The global volume of mergers and acquisitions was rebounds throughout 2024 with an increase in the total variety of transactions by 6% and the value of transactions by 23% in the first three quarters of the 12 months, and forecasts for this 12 months they are even stronger. However, if latest statistics regarding worker departures as a results of a large transaction are correct, roughly half (47%) of the employees of acquired corporations will leave before the end of the 12 months. 75% of employees will leave in the next three years.
This is often something in M&A that may not talked about in conversations about operational synergies or strategic assets. The fact is that the financial points of the transaction are only a part of the equation. While these metrics get most of the attention when acquisitions are announced, culture and talent are the real X-factors that determine how effectively each corporations will work together once the deal closes.
Unfortunately, these people-centric variables are a bit tougher to quantify, which is why many acquisition teams often don’t pay enough attention to them. However, for those that want to extract maximum value from a deal – and avoid a costly revolving door of talent – the only solution is to give cultural and talent compatibility equal weight with financial considerations when it comes to determining the success of the deal.
Perfecting the art and science of assessing cultural fit and convincing finance and transaction teams that they need to be front and center in every decision we make is my mission and a key a part of our acquisition plan. From January 2023 to the present my company, Thomson Reuterhe did a series of takeovers a total of $2.83 billion.
In my case, these acquisitions are a part of the strategic transformation of my company from a holding company with controlling interest in several different subsidiaries to an operating company with a more synchronized product portfolio and streamlined infrastructure.

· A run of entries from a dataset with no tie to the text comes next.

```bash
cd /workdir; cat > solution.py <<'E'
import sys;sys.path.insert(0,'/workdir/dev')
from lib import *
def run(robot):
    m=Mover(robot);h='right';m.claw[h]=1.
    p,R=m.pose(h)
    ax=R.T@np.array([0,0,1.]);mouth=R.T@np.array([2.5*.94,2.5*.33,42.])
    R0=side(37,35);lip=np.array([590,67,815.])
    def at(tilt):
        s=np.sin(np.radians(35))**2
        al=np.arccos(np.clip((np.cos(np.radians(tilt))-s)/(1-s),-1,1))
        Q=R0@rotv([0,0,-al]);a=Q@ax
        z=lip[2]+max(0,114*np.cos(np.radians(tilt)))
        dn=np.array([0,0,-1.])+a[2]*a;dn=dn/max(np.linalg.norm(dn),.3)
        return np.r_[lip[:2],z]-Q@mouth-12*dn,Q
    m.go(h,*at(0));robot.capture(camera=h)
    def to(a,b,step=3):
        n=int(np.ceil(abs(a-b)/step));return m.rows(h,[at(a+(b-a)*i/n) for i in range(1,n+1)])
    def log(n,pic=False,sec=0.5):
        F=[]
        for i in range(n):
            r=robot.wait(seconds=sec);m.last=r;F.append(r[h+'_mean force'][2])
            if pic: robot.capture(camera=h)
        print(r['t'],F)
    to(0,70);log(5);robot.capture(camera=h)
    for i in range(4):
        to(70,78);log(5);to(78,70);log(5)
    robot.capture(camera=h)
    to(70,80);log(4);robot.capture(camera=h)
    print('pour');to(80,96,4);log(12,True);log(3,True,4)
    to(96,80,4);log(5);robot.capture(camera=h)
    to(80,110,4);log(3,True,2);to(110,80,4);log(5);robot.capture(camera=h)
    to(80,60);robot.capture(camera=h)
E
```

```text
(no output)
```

This meant that the company was no stranger to acquisitions, but the idea of fully integrating these acquisitions into one unified corporate structure – where a common purpose and a strong culture were essential – was a latest concept.
Here are some things I learned along the way.
Develop key metrics to measure cultural security
For a concept like culture to truly connect with finance teams and other business decision makers, it needs to be quantified. In our case, this meant taking stock of the value of the acquired talent for our business goals.
We have determined that roughly 13% of our overall workforce consists of acquired talent; many of them are senior leaders responsible for leading key businesses. By using this number as a benchmark, we were able to illustrate the business value of worker retention.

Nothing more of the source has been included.